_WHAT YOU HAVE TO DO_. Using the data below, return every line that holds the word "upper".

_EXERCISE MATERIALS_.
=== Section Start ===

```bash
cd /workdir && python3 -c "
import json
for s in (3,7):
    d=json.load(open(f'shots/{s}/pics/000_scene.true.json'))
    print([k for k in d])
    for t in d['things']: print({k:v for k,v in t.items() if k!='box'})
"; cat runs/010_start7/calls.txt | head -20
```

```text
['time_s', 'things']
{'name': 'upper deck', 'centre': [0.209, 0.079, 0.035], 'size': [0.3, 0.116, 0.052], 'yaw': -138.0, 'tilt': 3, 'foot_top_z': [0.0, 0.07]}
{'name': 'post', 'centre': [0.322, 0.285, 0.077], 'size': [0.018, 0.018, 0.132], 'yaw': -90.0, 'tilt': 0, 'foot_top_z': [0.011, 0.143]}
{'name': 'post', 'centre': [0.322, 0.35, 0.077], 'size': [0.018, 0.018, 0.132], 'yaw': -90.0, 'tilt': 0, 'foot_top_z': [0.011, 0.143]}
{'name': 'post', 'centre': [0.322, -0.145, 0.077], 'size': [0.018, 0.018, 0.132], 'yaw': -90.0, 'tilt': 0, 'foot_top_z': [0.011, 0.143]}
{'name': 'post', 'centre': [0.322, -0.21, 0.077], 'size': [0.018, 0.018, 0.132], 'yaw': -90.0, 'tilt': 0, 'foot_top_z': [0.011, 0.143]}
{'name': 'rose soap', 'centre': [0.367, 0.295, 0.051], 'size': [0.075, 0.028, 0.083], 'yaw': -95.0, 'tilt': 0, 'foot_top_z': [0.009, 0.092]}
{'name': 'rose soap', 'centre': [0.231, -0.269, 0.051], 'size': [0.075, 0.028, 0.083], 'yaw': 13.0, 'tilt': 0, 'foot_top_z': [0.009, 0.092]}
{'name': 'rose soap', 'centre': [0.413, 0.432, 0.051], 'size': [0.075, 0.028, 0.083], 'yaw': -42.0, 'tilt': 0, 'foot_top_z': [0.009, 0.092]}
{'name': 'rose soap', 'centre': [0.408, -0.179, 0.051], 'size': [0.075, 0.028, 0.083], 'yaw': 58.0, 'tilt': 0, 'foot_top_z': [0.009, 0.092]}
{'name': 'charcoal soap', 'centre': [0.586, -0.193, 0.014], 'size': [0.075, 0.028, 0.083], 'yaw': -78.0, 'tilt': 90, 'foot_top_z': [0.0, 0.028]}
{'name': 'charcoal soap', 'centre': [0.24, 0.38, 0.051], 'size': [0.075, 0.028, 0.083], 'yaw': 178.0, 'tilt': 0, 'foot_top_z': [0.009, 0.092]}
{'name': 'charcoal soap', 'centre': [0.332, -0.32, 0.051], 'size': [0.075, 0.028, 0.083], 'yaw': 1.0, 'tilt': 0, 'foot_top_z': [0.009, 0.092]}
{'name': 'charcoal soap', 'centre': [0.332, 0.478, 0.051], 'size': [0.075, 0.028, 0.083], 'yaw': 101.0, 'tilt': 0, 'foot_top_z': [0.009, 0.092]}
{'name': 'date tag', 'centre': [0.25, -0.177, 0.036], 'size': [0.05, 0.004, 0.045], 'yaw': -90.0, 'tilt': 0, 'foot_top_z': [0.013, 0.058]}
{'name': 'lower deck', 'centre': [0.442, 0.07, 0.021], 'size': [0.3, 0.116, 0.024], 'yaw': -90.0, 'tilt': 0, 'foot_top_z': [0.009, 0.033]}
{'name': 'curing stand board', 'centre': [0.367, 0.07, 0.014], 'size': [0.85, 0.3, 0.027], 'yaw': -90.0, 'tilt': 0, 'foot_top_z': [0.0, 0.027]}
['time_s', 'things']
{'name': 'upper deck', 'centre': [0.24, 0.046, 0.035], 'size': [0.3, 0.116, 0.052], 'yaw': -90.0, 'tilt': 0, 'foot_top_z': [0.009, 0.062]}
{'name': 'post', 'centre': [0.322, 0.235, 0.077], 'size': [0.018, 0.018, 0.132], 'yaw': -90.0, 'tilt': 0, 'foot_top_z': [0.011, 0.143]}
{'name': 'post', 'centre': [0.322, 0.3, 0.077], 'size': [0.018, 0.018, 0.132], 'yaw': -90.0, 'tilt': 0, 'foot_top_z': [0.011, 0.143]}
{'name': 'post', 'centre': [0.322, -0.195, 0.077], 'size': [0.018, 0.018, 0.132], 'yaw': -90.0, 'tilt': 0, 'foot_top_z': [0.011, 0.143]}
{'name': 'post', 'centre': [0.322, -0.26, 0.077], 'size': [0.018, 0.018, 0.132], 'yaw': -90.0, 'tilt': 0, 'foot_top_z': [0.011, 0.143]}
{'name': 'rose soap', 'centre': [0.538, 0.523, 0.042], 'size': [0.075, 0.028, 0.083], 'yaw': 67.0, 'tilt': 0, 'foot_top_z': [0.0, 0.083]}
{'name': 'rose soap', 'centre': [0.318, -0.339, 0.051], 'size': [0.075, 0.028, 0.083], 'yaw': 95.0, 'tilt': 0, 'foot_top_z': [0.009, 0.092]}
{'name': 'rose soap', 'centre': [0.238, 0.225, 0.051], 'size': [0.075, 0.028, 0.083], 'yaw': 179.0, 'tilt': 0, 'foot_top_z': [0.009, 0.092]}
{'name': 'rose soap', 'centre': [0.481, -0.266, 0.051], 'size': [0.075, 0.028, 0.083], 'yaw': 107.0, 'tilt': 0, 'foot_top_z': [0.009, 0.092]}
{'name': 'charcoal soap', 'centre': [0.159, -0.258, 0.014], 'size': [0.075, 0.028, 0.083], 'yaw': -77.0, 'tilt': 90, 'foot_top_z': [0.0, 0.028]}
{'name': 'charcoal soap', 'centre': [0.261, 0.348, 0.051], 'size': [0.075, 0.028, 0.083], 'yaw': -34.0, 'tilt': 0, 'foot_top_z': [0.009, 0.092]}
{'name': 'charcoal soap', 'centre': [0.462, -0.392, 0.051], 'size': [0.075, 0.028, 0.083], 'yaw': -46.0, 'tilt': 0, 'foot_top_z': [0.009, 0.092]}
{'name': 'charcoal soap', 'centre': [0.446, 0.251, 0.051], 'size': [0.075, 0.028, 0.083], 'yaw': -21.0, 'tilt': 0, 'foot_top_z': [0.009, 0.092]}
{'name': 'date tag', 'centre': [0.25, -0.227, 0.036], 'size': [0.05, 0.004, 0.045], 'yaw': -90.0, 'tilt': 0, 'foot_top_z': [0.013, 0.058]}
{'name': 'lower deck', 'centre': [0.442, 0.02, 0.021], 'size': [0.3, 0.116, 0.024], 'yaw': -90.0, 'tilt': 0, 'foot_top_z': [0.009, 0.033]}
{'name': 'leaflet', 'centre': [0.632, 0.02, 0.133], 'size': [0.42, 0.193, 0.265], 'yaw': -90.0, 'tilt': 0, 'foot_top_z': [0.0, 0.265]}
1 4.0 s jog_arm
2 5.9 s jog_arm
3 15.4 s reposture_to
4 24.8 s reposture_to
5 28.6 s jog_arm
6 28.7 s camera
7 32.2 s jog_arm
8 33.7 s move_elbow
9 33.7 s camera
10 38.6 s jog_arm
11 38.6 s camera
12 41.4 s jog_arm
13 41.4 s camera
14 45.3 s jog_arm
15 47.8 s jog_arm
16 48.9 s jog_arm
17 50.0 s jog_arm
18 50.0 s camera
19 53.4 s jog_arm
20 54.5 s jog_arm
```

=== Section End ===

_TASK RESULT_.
{'name': 'upper deck', 'centre': [0.209, 0.079, 0.035], 'size': [0.3, 0.116, 0.052], 'yaw': -138.0, 'tilt': 3, 'foot_top_z': [0.0, 0.07]}
{'name': 'upper deck', 'centre': [0.24, 0.046, 0.035], 'size': [0.3, 0.116, 0.052], 'yaw': -90.0, 'tilt': 0, 'foot_top_z': [0.009, 0.062]}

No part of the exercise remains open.